Prince Okropir was married to Countess Anna Pavlovna Kutaisova (1800-1868). Okropir fathered three sons and two daughters—Princes and Princesses Gruzinsky (i.e., "of Georgia") — who were granted by the Russian emperor the style of His/Her Serene Highness.

1. Prince Giorgi (Georgy Okropirovich Gruzinsky; c. 1834 – 28 February 1886), who died unmarried.
2. Princess Ana (Anna Okropirovna Gruzinskaya; c. 1834 – 18 June 1898), who was married firstly to Prince Alexander Bagration-Mukhransky (1823–1853), of the House of Mukhrani, and secondly to Alexander Albizzi.

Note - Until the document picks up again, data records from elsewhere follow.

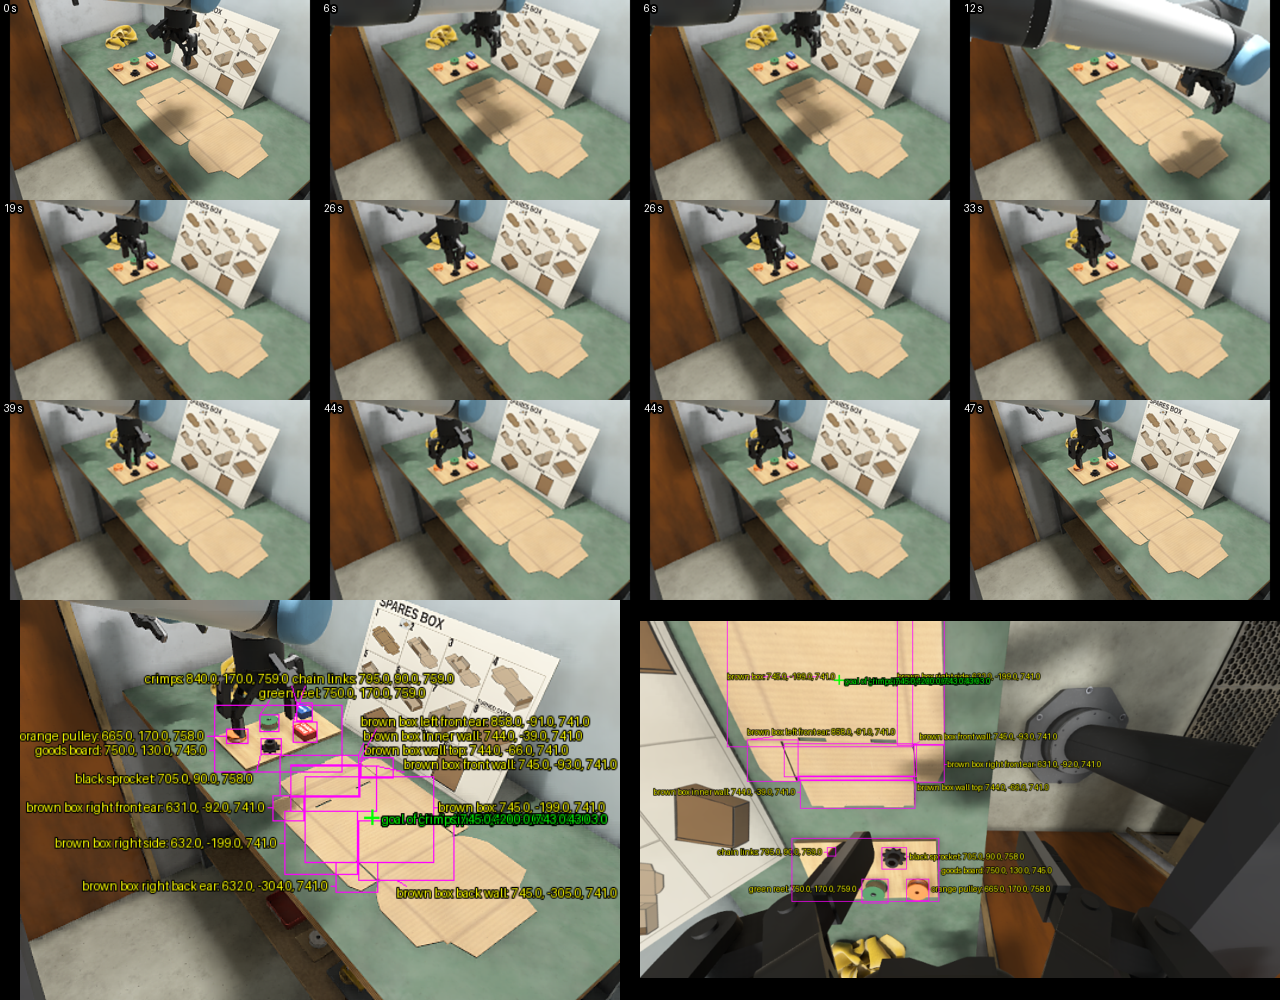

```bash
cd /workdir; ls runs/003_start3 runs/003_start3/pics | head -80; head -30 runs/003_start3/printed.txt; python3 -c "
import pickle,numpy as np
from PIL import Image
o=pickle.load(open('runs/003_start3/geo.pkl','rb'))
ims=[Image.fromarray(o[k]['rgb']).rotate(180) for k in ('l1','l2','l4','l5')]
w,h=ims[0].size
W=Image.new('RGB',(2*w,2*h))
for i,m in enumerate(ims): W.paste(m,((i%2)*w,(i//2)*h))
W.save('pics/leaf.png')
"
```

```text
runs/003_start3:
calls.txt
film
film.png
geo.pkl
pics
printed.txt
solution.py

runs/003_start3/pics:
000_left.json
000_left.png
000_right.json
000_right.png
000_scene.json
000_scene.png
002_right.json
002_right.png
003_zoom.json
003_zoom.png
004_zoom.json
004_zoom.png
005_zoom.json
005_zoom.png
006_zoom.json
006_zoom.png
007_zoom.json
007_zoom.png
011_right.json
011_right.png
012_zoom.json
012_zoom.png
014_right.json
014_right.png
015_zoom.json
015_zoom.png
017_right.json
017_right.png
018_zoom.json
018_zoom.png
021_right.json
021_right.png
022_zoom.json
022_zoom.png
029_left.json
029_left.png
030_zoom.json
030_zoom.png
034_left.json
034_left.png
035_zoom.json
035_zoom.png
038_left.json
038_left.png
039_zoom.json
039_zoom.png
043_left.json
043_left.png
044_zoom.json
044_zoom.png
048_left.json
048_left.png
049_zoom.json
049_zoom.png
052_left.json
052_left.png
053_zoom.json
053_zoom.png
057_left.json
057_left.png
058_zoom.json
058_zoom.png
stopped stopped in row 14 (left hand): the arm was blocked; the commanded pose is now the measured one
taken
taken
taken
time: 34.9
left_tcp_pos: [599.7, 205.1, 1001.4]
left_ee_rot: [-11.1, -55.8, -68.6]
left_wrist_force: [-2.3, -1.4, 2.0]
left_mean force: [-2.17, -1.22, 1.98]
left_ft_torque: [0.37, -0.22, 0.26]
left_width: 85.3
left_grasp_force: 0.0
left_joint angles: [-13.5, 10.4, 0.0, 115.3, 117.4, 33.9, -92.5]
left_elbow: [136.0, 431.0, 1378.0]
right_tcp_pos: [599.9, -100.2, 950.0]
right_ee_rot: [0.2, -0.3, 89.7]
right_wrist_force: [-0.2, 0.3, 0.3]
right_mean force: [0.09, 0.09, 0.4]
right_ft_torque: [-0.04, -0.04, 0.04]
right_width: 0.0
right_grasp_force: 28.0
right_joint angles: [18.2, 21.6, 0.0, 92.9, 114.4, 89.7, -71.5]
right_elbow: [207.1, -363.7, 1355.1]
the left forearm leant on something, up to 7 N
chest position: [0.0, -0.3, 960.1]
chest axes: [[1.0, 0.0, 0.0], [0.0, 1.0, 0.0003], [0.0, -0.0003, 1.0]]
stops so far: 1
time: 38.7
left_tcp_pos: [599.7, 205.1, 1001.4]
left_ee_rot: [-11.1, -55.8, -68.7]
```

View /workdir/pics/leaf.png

3. Prince Pavle (Pavel Okropirovich Gruzinsky; 26 April 1835 – 12 February 1875), whose petition resulted in the imperial confirmation of the Gruzinsky coat of arms in 1886. He married in 1861 Princess Anastasia Nikolayevna Dolgorukova (1842–1881), by whom he had four sons and one daughter:
  1. Prince Giorgi (Georgy Pavlovich Gruzinsky; 16 May 1862 – 3 November 1916),
  2. Prince Konstantine (Konstantin Pavlovich Gruzinsky; 1871–1916),
  3. Prince Pavle (Pavel Pavlovich Gruzinsky; 1871–1884),
  4. Prince Dimitri (Dmitry Pavlovich Gruzinsky; c. 1873 – died in infancy),
  5. Princess Nino (Nina Pavlovna Gruzinskaya; born 1867).
4. Prince Irakli (Irakly Okropirovich Gruzinsky).
5. Princess Praskovia (Praskovia Okropirovna Gruzinskaya), possibly an extramarital child.